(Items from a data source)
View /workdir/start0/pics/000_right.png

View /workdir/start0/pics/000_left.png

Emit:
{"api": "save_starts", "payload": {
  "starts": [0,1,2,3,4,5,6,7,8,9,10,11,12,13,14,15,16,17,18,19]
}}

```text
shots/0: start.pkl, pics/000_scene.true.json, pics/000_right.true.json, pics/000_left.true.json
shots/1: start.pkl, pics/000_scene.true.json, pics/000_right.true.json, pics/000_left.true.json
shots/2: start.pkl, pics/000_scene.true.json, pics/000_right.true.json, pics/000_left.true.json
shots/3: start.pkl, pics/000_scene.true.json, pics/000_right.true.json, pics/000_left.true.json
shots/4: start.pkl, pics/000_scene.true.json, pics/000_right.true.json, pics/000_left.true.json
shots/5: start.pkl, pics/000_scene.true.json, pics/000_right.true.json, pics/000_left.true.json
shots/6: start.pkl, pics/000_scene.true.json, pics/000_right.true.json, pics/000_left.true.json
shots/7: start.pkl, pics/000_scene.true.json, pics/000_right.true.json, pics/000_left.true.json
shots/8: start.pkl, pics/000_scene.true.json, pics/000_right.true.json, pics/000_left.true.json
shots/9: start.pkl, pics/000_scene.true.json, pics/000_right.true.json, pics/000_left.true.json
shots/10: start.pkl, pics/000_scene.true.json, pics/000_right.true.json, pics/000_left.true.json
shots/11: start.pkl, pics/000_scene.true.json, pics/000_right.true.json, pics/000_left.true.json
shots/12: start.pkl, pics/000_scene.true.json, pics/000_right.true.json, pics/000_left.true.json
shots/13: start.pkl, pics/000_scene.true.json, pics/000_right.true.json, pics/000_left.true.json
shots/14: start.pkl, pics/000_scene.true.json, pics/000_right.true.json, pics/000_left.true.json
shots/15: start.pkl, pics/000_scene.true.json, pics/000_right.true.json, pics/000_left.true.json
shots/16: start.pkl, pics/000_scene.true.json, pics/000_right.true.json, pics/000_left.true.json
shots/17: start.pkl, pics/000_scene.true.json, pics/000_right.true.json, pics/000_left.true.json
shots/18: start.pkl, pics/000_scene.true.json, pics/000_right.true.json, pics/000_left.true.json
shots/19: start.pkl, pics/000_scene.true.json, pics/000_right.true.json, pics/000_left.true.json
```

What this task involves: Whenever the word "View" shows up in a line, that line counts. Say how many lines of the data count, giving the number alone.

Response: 2